WARTAPALA INDONESIA

Mencegah Terulangnya Terkaman “Bonita”

Wartapalaindonesia.com, OPINI – Pada akhir April lalu, masyarakat Kabupaten Indragiri Hilir Propinsi Riau dan pemberitaan nasional dibuat heboh dengan upaya penangkapan Bonita. Seekor Harimau Sumatera betina berumur 4 tahun yang diduga telah menewaskan 2 orang.

Perburuan telah memakan waktu lebih dari 100 hari, berakhir dengan menancapnya peluru bius yang ditembakkan petugas di tubuh Bonita. Selanjutnya kucing besar tersebut dievakuasi ke Pusat Rehabilitasi Harimau Sumatera Dharmasraya Sumatera Barat.

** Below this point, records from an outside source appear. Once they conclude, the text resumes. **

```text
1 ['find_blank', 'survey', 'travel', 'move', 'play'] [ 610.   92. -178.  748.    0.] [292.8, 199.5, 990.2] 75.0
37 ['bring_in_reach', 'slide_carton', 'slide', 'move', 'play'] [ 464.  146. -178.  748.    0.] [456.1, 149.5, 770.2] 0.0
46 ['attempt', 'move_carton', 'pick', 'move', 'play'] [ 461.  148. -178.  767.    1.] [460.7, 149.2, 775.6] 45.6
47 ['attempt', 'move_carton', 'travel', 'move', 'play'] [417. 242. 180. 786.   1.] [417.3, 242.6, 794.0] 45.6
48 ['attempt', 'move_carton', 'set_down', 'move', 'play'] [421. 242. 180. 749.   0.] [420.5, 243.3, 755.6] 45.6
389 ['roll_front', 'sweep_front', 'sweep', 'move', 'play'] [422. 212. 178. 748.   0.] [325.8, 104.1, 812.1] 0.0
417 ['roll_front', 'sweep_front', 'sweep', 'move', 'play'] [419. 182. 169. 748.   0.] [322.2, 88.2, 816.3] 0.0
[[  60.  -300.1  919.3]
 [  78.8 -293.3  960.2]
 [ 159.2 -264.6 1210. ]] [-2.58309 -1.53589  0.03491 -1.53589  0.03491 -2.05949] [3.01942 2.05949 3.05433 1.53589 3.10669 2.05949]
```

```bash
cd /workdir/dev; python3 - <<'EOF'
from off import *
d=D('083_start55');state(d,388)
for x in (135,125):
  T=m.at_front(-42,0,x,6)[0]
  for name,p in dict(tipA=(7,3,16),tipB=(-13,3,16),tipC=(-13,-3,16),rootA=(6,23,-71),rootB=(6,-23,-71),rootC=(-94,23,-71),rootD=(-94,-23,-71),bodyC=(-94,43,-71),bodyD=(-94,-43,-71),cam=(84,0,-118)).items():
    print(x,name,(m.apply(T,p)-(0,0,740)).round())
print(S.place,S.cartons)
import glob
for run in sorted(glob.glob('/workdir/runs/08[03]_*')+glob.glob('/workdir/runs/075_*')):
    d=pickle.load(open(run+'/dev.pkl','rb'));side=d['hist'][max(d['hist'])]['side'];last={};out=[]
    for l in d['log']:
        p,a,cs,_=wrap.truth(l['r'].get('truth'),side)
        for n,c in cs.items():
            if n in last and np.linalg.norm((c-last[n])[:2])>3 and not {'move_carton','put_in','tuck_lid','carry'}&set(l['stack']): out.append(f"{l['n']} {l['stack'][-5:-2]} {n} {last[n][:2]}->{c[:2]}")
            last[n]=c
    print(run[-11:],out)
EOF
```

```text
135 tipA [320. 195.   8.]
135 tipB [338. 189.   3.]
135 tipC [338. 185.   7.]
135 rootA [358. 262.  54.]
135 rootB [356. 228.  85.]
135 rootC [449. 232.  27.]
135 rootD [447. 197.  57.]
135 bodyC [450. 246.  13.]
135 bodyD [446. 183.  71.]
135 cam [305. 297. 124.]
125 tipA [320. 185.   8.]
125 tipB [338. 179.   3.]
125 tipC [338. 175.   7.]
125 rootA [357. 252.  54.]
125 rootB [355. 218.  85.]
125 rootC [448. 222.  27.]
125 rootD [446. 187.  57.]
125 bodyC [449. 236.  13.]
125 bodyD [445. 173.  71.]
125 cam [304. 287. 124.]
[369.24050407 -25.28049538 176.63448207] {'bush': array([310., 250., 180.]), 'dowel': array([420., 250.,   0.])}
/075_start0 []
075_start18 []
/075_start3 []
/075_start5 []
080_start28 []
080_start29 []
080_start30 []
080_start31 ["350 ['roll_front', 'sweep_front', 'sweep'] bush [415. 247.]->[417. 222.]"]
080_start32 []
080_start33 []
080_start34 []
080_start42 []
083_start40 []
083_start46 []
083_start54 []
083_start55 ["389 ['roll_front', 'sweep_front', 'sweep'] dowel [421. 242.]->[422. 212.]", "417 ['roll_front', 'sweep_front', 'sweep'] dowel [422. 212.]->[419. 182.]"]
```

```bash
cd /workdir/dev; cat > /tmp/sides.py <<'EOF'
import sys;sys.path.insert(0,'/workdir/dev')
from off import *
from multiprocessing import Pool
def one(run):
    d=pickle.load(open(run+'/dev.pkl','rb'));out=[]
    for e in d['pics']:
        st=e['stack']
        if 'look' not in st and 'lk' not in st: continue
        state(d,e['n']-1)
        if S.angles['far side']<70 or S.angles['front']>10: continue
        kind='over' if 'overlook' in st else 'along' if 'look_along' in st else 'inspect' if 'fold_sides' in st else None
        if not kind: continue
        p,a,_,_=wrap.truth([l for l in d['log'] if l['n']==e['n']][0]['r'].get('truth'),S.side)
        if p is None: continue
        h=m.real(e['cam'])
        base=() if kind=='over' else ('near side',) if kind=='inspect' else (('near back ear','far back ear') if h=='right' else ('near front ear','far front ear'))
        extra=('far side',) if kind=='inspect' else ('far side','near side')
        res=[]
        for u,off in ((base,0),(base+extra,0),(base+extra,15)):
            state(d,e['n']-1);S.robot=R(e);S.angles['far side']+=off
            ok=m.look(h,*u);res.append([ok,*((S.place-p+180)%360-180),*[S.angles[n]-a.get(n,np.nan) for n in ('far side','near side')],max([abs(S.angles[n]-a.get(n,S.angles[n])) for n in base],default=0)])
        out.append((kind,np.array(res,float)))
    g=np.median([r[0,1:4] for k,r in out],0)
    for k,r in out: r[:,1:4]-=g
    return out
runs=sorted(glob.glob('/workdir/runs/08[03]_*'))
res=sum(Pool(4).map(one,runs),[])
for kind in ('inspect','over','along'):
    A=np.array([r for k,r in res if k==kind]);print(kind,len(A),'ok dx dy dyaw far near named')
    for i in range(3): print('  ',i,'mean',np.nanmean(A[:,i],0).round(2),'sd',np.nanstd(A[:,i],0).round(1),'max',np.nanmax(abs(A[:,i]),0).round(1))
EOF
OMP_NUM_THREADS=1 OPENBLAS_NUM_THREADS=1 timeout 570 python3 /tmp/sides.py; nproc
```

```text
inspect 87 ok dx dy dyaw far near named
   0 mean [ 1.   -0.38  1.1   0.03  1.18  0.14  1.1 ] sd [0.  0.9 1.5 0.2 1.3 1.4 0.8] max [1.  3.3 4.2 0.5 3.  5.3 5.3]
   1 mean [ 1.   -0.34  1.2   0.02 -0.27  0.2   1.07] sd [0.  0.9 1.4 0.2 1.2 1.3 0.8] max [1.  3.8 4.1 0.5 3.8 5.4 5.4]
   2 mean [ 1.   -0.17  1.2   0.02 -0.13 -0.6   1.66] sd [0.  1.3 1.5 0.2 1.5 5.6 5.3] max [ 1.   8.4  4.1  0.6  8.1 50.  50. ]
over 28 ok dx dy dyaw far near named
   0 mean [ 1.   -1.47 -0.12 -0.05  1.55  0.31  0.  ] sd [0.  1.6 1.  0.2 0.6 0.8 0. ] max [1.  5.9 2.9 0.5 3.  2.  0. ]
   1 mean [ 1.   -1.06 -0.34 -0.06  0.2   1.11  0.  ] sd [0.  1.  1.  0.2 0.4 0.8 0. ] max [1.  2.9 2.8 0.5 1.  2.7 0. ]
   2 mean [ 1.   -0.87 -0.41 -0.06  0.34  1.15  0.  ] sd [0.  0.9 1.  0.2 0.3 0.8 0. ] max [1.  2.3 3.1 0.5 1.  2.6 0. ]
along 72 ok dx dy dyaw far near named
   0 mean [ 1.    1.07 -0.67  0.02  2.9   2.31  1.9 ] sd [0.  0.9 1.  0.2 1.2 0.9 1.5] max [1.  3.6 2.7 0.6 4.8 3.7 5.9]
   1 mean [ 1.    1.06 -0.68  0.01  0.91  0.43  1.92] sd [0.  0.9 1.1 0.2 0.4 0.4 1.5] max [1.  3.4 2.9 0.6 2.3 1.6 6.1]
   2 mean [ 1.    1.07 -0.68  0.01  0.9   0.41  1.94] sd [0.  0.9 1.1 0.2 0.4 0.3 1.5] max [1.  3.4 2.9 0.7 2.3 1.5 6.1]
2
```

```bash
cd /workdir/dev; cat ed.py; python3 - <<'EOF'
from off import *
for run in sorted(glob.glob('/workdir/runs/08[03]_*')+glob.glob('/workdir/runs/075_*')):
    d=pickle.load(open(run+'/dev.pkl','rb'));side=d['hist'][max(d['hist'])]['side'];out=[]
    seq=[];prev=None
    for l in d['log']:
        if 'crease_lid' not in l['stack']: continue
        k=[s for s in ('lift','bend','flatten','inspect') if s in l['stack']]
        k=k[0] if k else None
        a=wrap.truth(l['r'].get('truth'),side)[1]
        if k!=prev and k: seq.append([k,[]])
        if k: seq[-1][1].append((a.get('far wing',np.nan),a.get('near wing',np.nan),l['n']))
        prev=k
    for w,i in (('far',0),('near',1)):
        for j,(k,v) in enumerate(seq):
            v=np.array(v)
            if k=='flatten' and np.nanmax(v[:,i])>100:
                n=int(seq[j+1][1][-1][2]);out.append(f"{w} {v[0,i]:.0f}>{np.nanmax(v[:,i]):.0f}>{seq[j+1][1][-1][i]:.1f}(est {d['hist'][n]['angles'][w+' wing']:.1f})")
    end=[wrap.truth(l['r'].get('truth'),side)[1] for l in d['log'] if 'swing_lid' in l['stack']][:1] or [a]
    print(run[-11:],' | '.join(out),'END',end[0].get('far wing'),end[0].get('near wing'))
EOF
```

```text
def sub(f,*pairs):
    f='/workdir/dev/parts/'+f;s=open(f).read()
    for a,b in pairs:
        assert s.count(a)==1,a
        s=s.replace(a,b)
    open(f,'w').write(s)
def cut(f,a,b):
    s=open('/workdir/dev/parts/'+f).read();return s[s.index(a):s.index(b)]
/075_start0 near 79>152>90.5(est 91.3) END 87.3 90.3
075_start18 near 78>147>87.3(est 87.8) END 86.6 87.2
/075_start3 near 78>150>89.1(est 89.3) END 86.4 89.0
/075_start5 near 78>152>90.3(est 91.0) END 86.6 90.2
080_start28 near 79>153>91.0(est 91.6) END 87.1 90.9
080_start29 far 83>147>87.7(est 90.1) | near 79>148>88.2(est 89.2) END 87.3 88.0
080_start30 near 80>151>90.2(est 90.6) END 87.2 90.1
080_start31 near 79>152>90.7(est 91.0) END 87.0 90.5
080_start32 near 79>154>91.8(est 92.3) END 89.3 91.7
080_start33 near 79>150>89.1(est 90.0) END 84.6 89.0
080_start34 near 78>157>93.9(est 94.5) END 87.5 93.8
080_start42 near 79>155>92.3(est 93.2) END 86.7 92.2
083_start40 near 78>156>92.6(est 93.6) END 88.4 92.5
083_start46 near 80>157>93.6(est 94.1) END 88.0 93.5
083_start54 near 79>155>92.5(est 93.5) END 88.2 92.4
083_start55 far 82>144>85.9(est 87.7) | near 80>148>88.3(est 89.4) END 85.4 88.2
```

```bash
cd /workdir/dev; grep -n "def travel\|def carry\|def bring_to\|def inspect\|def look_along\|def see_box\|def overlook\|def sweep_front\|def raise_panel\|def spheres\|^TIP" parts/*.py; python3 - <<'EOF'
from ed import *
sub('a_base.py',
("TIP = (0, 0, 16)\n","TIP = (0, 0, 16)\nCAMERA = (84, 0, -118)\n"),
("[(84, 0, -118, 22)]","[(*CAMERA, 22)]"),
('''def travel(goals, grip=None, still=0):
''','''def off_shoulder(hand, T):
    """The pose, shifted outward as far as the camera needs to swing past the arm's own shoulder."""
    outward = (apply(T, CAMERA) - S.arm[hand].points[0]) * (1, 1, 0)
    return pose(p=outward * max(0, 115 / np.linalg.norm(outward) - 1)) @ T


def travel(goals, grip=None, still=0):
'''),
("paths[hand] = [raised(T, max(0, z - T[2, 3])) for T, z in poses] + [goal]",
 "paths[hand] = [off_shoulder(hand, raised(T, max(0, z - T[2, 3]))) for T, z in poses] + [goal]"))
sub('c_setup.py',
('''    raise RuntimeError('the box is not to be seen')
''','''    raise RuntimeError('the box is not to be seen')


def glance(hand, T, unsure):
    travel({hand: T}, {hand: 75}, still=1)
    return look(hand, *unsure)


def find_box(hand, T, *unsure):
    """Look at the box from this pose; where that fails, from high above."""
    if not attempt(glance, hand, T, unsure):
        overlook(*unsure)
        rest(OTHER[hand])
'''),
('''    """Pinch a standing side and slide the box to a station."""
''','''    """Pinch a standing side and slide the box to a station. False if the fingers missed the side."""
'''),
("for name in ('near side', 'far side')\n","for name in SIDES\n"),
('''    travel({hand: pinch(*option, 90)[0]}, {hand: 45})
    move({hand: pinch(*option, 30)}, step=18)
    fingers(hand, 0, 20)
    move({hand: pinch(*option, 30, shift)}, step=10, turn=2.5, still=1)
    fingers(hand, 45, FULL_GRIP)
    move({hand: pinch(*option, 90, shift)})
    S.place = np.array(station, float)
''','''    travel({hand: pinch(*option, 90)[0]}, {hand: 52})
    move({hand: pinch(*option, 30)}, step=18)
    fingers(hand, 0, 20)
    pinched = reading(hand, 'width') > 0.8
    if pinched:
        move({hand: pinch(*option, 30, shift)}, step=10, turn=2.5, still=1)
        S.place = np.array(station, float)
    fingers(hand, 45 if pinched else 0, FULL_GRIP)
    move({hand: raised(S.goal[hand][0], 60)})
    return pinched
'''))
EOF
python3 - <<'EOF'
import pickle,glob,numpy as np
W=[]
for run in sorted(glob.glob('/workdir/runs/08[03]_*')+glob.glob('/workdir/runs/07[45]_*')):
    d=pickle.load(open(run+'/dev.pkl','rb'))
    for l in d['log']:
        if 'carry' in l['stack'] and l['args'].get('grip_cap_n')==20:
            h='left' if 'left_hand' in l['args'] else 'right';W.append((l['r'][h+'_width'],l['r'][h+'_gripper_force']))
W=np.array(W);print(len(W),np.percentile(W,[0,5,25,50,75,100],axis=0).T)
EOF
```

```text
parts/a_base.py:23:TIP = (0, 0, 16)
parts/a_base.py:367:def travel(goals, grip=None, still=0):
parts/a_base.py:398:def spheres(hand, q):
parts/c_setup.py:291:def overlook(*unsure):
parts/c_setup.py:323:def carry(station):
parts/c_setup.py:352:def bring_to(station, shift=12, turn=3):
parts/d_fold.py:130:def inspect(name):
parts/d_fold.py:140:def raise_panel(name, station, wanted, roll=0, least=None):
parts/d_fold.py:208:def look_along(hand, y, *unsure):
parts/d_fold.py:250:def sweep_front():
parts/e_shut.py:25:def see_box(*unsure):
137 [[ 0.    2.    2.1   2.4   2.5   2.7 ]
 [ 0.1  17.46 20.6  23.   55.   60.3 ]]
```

Kejadian ini menjadi semacam pengumuman akan benderangnya kebuasan manusia dalam merebut habitat alami harimau. Menteri LHK secara jelas memberikan pernyataan bahwa kemunculan harimau di pemukiman dan kebun adalah akibat alih fungsi lahan.

Perubahan fungsi lahan menjadikan homerange Panthera tigris sumatrae  yang biasanya di kisaran 50 – 100 kilometer persegi menjadi terusik. Implikasinya sistem rantai makanan, reproduksi serta aktivitas alamiah lainnya menjadi terganggu.

Rusaknya habitat “Sang Datuk” (begitu masyarakat Sumatera menuebut harimau) didukung oleh hasil analisis lainnya. Woro Supartinah, Koordinator Jikalahari sebagaimana dimuat mongabay.com (22/4/18) menyatakan bahwa PT THIP sebagai lokasi persis terjadinya konflik Bonita dengan manusia berada pada lansekap Kerumutan.

Pada lansekap ini PT THIP bukan satu-satunya, masih ada 22 izin konsesi perusahaan hutan dan sawit. Hasil pengecekan Woro pada satu sisi wilayah perbatasan PT THIP dan PT SPA, hutannya tinggal tersisa 17 hektar saja. Padahal disitulah satwa ini tinggal, dan pada saat hujan lokasi itu banjir.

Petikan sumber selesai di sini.